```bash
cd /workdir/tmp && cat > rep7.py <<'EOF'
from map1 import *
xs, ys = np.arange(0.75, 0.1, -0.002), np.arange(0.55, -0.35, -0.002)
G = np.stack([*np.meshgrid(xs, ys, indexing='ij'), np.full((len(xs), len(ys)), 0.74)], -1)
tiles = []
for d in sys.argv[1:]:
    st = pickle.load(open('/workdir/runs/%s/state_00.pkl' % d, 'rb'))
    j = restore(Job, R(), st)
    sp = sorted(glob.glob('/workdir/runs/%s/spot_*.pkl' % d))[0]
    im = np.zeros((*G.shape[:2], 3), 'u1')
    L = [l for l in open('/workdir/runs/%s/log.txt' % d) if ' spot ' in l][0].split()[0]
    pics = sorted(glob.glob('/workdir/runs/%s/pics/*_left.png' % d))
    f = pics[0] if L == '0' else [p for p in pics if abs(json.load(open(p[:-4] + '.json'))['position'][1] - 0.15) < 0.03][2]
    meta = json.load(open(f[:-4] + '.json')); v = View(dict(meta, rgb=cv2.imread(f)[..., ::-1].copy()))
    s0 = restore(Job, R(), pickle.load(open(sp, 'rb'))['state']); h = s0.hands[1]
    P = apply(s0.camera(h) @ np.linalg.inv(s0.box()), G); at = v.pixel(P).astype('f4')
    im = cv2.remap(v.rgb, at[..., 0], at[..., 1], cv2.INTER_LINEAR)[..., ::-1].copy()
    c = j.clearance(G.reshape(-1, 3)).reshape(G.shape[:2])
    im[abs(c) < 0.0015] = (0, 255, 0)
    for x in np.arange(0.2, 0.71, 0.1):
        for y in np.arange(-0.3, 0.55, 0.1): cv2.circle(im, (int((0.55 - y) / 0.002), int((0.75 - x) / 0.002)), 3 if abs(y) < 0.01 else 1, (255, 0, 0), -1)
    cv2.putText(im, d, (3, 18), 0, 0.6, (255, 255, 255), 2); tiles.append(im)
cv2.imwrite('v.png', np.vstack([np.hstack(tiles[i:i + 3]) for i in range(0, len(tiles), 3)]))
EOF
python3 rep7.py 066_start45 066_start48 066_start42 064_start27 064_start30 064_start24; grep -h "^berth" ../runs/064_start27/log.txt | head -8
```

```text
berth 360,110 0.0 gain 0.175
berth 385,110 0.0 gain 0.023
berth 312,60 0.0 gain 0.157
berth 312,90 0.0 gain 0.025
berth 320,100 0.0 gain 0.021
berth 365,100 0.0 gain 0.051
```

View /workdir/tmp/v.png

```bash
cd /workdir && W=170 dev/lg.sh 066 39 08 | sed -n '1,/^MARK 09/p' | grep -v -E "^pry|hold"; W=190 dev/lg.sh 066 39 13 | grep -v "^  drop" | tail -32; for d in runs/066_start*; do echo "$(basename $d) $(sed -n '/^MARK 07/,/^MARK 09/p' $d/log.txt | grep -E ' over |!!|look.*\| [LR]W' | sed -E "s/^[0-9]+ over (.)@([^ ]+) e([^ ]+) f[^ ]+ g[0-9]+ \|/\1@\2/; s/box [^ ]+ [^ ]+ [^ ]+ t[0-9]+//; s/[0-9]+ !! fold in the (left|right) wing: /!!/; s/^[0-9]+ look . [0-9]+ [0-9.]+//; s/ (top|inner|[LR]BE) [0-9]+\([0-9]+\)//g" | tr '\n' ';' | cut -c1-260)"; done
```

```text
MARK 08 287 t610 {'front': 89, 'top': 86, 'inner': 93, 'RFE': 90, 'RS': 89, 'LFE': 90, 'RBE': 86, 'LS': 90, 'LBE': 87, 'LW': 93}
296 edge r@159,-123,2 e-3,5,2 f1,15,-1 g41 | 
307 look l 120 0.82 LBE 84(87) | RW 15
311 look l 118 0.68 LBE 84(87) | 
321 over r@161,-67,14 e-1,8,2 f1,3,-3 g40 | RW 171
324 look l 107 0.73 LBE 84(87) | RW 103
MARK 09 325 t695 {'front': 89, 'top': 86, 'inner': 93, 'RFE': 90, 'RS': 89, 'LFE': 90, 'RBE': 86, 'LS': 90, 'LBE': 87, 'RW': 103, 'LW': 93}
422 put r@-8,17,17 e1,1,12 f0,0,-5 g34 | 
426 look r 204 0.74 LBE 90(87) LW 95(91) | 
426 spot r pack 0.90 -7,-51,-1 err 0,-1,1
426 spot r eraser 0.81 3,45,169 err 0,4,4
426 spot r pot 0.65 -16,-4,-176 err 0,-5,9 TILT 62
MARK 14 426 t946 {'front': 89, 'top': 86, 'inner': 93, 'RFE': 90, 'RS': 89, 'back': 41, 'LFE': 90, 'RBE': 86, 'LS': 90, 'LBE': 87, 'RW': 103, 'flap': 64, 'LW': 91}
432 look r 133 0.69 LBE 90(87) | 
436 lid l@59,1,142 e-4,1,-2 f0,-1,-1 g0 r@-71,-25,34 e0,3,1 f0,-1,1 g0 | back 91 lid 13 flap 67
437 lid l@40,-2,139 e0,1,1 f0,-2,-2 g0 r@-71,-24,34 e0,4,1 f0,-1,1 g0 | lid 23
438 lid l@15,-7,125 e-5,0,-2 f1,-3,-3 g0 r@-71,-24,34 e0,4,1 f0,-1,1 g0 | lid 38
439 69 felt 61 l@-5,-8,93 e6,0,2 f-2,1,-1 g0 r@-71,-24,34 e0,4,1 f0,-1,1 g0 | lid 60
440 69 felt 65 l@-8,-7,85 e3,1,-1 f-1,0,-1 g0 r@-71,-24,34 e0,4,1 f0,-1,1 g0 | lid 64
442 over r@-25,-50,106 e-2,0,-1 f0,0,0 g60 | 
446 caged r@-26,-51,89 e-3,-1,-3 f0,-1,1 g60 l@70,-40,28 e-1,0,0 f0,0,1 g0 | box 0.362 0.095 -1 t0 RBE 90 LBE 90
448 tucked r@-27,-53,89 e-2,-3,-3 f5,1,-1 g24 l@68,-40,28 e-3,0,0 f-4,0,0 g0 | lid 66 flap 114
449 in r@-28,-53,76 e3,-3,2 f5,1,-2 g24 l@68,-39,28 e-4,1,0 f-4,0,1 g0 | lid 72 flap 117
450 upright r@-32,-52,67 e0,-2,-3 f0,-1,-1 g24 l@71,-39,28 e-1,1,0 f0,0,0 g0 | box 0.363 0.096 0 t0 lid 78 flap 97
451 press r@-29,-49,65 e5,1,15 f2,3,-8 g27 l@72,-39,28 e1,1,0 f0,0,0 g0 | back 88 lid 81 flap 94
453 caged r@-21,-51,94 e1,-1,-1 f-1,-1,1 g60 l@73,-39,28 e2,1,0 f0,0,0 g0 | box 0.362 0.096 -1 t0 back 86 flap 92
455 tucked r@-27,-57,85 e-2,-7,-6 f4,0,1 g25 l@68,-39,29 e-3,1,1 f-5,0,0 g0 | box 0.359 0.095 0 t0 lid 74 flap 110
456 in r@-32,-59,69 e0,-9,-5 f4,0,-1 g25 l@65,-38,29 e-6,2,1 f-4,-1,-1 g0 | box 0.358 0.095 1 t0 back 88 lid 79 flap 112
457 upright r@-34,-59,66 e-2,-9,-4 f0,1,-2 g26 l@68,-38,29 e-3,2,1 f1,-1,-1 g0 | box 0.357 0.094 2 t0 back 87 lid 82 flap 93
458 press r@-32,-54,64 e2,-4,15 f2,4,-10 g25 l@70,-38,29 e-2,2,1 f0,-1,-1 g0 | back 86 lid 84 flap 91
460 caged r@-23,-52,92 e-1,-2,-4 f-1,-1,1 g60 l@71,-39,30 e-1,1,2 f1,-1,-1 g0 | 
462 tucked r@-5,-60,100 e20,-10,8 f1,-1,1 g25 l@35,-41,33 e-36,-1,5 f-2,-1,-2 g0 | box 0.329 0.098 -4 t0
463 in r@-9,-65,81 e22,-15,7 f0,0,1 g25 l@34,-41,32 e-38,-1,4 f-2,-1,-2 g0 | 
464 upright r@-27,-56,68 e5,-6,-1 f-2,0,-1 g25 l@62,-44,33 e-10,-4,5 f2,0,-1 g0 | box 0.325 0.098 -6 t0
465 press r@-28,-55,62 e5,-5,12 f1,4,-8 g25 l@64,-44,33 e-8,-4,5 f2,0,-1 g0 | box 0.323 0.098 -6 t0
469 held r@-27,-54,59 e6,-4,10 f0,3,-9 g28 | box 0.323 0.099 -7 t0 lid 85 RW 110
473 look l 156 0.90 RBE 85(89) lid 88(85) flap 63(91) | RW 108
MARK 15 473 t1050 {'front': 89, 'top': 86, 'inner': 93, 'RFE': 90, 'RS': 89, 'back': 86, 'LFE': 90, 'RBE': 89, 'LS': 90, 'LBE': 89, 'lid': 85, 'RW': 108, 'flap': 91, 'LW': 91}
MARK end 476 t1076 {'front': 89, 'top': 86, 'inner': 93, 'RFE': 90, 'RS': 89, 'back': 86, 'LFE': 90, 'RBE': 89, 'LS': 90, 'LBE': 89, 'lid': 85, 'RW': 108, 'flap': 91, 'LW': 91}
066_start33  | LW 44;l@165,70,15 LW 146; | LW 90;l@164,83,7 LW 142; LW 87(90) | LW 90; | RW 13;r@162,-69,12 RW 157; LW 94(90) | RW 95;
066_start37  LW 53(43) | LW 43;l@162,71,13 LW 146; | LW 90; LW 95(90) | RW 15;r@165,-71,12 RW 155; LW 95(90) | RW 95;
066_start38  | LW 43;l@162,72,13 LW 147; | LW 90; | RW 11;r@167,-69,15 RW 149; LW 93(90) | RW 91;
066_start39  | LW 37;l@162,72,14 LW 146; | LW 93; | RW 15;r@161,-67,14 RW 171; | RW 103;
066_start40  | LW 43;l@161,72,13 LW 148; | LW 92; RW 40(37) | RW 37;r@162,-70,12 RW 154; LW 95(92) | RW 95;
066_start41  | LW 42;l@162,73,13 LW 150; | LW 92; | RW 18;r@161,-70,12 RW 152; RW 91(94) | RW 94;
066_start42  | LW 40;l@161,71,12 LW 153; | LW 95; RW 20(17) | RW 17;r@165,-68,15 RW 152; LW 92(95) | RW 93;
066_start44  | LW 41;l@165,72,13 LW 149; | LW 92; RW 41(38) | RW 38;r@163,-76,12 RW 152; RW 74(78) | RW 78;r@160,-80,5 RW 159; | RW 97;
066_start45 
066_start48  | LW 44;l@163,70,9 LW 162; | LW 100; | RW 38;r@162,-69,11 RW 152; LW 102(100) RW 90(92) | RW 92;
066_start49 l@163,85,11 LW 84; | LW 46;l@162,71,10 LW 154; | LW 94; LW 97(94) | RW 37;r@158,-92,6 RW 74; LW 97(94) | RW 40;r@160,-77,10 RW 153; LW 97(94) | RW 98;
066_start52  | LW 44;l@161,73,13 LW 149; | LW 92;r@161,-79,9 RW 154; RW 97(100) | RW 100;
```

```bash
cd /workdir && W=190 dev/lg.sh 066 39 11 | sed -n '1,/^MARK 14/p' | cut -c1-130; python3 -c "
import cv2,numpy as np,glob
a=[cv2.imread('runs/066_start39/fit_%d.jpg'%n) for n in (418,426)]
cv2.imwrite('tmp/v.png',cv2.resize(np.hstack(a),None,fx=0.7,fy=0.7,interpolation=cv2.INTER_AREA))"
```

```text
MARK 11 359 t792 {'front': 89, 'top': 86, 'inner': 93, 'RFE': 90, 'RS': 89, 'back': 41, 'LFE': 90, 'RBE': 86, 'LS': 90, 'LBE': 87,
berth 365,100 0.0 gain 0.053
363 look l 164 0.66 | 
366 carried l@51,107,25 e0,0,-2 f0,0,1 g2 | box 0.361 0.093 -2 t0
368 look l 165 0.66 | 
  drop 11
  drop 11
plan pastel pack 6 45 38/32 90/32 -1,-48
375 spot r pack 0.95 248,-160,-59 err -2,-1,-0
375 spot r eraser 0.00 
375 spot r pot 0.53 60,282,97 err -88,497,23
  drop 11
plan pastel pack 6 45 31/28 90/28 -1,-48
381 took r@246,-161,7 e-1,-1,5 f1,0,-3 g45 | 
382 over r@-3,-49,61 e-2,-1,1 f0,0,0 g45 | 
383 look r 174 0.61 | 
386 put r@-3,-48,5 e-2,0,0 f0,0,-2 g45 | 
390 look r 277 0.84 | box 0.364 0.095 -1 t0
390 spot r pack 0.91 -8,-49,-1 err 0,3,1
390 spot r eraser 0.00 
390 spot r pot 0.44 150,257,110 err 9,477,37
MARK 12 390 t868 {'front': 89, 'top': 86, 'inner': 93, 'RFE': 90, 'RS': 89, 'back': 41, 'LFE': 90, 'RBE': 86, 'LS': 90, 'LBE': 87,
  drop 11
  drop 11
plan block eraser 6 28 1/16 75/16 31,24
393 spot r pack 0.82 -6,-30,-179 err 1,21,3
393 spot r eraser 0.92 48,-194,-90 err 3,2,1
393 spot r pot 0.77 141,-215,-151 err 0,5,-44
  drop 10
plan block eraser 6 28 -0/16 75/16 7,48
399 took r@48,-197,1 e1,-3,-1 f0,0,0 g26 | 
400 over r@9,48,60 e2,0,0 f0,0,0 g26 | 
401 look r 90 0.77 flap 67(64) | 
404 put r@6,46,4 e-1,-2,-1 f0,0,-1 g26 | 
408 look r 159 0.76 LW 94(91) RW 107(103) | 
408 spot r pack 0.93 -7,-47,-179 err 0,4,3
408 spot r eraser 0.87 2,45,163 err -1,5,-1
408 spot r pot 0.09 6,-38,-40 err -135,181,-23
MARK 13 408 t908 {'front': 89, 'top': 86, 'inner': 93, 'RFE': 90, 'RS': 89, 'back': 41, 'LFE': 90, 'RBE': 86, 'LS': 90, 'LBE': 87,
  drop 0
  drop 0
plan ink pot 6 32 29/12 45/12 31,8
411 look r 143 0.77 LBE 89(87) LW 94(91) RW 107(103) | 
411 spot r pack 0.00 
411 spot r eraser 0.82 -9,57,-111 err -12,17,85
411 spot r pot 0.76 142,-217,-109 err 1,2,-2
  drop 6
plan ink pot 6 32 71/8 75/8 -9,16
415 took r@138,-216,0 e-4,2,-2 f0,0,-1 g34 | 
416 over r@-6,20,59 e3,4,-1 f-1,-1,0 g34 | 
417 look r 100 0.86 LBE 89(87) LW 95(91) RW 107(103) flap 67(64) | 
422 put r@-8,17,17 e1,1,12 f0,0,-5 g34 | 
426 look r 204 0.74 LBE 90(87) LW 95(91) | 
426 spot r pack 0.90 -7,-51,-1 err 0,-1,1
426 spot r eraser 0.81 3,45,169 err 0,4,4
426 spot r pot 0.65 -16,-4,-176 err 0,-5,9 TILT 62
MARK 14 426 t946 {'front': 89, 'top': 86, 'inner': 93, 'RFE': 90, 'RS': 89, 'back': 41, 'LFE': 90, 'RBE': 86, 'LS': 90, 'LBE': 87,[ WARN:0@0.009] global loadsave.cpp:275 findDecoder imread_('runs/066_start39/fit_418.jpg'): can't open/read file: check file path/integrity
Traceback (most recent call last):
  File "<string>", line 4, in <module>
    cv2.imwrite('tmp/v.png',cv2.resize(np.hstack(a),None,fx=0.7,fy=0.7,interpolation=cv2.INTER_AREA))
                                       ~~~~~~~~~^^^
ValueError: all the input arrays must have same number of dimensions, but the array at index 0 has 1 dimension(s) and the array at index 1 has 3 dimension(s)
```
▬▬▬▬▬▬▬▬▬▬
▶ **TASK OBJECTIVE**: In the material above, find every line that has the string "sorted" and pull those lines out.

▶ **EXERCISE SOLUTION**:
    sp = sorted(glob.glob('/workdir/runs/%s/spot_*.pkl' % d))[0]
    pics = sorted(glob.glob('/workdir/runs/%s/pics/*_left.png' % d))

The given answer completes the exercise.